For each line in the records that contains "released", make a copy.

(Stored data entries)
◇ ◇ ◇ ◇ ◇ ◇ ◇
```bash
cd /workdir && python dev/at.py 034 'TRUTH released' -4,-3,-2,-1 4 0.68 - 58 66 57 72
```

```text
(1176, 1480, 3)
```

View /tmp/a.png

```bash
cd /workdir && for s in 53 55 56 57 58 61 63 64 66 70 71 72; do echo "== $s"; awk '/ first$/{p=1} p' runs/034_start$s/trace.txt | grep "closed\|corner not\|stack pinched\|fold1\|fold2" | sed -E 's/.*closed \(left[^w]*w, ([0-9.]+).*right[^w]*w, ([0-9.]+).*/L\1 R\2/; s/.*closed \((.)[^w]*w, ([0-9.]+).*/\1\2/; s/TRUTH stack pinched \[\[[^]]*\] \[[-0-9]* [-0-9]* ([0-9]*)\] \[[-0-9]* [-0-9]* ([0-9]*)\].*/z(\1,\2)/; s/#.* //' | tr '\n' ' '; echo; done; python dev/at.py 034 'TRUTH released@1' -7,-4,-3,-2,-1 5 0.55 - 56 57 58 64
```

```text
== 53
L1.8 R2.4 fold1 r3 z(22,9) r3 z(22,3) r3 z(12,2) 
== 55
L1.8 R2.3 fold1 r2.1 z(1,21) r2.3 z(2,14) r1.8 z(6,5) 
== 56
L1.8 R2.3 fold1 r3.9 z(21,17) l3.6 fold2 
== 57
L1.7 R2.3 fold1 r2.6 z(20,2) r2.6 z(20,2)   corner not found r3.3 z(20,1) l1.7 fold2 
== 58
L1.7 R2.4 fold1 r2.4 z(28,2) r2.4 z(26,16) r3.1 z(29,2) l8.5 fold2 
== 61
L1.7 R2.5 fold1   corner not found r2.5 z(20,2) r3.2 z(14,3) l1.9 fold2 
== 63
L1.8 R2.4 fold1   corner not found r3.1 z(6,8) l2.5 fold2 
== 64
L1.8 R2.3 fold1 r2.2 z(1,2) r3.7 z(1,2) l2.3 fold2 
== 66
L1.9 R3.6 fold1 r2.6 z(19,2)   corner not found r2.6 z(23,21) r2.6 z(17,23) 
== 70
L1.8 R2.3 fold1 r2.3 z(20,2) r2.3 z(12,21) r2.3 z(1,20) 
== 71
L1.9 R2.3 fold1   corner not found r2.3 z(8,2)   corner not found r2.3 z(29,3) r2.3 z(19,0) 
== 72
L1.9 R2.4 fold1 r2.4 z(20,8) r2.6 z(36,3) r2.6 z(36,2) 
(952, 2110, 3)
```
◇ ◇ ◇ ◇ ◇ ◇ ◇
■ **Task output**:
cd /workdir && python dev/at.py 034 'TRUTH released' -4,-3,-2,-1 4 0.68 - 58 66 57 72
cd /workdir && for s in 53 55 56 57 58 61 63 64 66 70 71 72; do echo "== $s"; awk '/ first$/{p=1} p' runs/034_start$s/trace.txt | grep "closed\|corner not\|stack pinched\|fold1\|fold2" | sed -E 's/.*closed \(left[^w]*w, ([0-9.]+).*right[^w]*w, ([0-9.]+).*/L\1 R\2/; s/.*closed \((.)[^w]*w, ([0-9.]+).*/\1\2/; s/TRUTH stack pinched \[\[[^]]*\] \[[-0-9]* [-0-9]* ([0-9]*)\] \[[-0-9]* [-0-9]* ([0-9]*)\].*/z(\1,\2)/; s/#.* //' | tr '\n' ' '; echo; done; python dev/at.py 034 'TRUTH released@1' -7,-4,-3,-2,-1 5 0.55 - 56 57 58 64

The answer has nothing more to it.